Spuren früher Klimakrisen
Die wiederkehrenden Dürrephasen hatten offenbar auch direkte Auswirkungen auf die damaligen Lebensbedingungen. Archäologische Funde deuten darauf hin, dass sich in solchen Zeiten Siedlungsmuster und Lebensweisen der Menschen veränderten.
– Professor Dr. Martin Melles, Universität zu Köln
Der Yoa-See ist für die Forschung außerordentlich wertvoll: Trotz der extremen Trockenheit der Umgebung existiert er bis heute, gespeist von unterirdischem Grundwasser. Durch die besondere hydrologische Situation konnten sich Sedimente kontinuierlich am Seegrund anlagern. So kamen Jahr für Jahr feine Schichten hinzu, die heute wie ein Klimakalender gelesen werden können.
Mithilfe moderner Analysemethoden konnten die Forschenden die Schichten genau datieren und daraus Rückschlüsse auf Niederschläge, Vegetation und Umweltbedingungen ziehen.
Dürre vor 8200 Jahren
Besonders genau untersuchten die Wissenschaftler eine Dürrephase vor rund 8200 Jahren. Durch das Auszählen jährlicher Sedimentschichten ließ sich die Dauer exakt auf 77 Jahre bestimmen.
Die Trockenperiode fiel mit einer bereits bekannten Abkühlung im Nordatlantik zusammen. Ursache war vermutlich ein massiver Zufluss von Süßwasser aus einem schmelzenden Eisstausee in Nordamerika, der die ozeanische Zirkulation störte. Das wirkte sich offenbar bis nach Nordafrika aus, wo deutlich geringere Niederschläge fielen.

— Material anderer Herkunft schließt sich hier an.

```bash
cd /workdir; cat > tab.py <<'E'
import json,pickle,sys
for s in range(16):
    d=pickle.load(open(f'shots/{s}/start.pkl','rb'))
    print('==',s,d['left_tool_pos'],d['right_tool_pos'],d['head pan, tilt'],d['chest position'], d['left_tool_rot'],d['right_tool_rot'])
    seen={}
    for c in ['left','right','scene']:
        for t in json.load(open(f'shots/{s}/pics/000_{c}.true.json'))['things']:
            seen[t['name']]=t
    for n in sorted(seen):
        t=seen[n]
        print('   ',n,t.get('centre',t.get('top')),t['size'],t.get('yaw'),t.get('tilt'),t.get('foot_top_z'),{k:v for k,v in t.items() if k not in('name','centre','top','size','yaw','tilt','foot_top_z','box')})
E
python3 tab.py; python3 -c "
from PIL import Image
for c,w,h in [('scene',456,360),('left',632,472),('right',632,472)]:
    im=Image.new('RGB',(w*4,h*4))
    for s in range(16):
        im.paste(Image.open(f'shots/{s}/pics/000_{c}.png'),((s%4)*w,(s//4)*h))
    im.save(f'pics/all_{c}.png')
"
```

Sahara der Gegenwart und der Zukunft
Auch heute beobachten Wissenschaftler Veränderungen im Atlantiksystem. Insbesondere das Abschmelzen des grönländischen Eisschildes könnte die Meeresströmungen beeinflussen. Ob sich ähnliche Dürreereignisse wie vor 8200 Jahren wiederholen könnten, bleibt jedoch ungewiss. Das heutige Klima unterscheidet sich stark von dem der Vergangenheit.
Dennoch belegt die Arbeit eindrücklich, wie sensibel das Klimasystem auf einen sich verändernden Atlantik reagieren kann. Selbst vergleichbare kurze Störungen können desaströse Folgen haben. „Unsere Ergebnisse zeigen, welche Auswirkungen Veränderungen im Atlantik auf die Niederschläge im nördlichen Afrika haben können, mit der Geschwindigkeit, der Größenordnung und der räumlichen Ausdehnung von Trockenereignissen“, sagt Professor Melles von der Universität zu Köln.
Die Forschenden sehen darin einen klaren Auftrag: Klimamodelle müssen weiter verbessert werden, um künftige Entwicklungen in der Sahara zuverlässiger vorhersagen zu können.
Quellenhinweis:
Sylvestre, F., Melles, M., Wennrich, V., et al. (2026): Decadal-scale droughts disrupted the African Humid Period in the Sahara. Nature.